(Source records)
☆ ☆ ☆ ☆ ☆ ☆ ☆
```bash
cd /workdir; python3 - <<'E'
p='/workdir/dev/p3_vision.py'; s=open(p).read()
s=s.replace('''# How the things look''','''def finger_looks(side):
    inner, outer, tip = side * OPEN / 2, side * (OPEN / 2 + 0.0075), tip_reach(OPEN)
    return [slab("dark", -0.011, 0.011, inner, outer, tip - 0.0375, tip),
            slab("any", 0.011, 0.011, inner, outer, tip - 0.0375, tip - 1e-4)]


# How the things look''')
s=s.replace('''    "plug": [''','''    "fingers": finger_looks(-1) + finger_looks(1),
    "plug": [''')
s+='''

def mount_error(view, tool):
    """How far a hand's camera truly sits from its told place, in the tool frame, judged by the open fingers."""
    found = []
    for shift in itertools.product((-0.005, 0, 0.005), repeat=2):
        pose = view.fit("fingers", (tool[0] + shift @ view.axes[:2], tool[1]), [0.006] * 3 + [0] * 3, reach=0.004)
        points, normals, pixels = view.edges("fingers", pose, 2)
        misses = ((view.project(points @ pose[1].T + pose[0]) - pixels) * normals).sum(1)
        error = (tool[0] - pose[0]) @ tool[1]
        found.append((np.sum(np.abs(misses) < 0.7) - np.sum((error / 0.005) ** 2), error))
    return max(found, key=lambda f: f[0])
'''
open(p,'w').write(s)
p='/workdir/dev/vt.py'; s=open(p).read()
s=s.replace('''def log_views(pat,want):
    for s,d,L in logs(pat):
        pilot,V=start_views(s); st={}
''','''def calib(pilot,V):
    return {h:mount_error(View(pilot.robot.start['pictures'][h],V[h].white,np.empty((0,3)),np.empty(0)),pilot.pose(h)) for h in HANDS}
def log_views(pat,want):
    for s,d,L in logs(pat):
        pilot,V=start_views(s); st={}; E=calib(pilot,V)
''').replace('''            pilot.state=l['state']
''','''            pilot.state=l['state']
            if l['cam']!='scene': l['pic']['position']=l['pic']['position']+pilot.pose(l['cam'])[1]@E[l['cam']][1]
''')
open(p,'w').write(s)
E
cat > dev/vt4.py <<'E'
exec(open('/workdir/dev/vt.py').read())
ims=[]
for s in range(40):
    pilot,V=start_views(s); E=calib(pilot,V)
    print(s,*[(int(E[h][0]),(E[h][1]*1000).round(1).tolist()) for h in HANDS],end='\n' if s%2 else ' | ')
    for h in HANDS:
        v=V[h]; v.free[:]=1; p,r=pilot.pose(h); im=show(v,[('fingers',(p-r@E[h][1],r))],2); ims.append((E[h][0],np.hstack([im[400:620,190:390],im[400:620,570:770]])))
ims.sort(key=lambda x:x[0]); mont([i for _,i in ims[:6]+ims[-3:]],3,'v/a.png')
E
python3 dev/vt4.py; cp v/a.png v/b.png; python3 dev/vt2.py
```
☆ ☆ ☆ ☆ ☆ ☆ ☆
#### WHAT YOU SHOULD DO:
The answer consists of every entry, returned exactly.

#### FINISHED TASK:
```bash
cd /workdir; python3 - <<'E'
p='/workdir/dev/p3_vision.py'; s=open(p).read()
s=s.replace('''# How the things look''','''def finger_looks(side):
    inner, outer, tip = side * OPEN / 2, side * (OPEN / 2 + 0.0075), tip_reach(OPEN)
    return [slab("dark", -0.011, 0.011, inner, outer, tip - 0.0375, tip),
            slab("any", 0.011, 0.011, inner, outer, tip - 0.0375, tip - 1e-4)]


# How the things look''')
s=s.replace('''    "plug": [''','''    "fingers": finger_looks(-1) + finger_looks(1),
    "plug": [''')
s+='''

def mount_error(view, tool):
    """How far a hand's camera truly sits from its told place, in the tool frame, judged by the open fingers."""
    found = []
    for shift in itertools.product((-0.005, 0, 0.005), repeat=2):
        pose = view.fit("fingers", (tool[0] + shift @ view.axes[:2], tool[1]), [0.006] * 3 + [0] * 3, reach=0.004)
        points, normals, pixels = view.edges("fingers", pose, 2)
        misses = ((view.project(points @ pose[1].T + pose[0]) - pixels) * normals).sum(1)
        error = (tool[0] - pose[0]) @ tool[1]
        found.append((np.sum(np.abs(misses) < 0.7) - np.sum((error / 0.005) ** 2), error))
    return max(found, key=lambda f: f[0])
'''
open(p,'w').write(s)
p='/workdir/dev/vt.py'; s=open(p).read()
s=s.replace('''def log_views(pat,want):
    for s,d,L in logs(pat):
        pilot,V=start_views(s); st={}
''','''def calib(pilot,V):
    return {h:mount_error(View(pilot.robot.start['pictures'][h],V[h].white,np.empty((0,3)),np.empty(0)),pilot.pose(h)) for h in HANDS}
def log_views(pat,want):
    for s,d,L in logs(pat):
        pilot,V=start_views(s); st={}; E=calib(pilot,V)
''').replace('''            pilot.state=l['state']
''','''            pilot.state=l['state']
            if l['cam']!='scene': l['pic']['position']=l['pic']['position']+pilot.pose(l['cam'])[1]@E[l['cam']][1]
''')
open(p,'w').write(s)
E
cat > dev/vt4.py <<'E'
exec(open('/workdir/dev/vt.py').read())
ims=[]
for s in range(40):
    pilot,V=start_views(s); E=calib(pilot,V)
    print(s,*[(int(E[h][0]),(E[h][1]*1000).round(1).tolist()) for h in HANDS],end='\n' if s%2 else ' | ')
    for h in HANDS:
        v=V[h]; v.free[:]=1; p,r=pilot.pose(h); im=show(v,[('fingers',(p-r@E[h][1],r))],2); ims.append((E[h][0],np.hstack([im[400:620,190:390],im[400:620,570:770]])))
ims.sort(key=lambda x:x[0]); mont([i for _,i in ims[:6]+ims[-3:]],3,'v/a.png')
E
python3 dev/vt4.py; cp v/a.png v/b.png; python3 dev/vt2.py
```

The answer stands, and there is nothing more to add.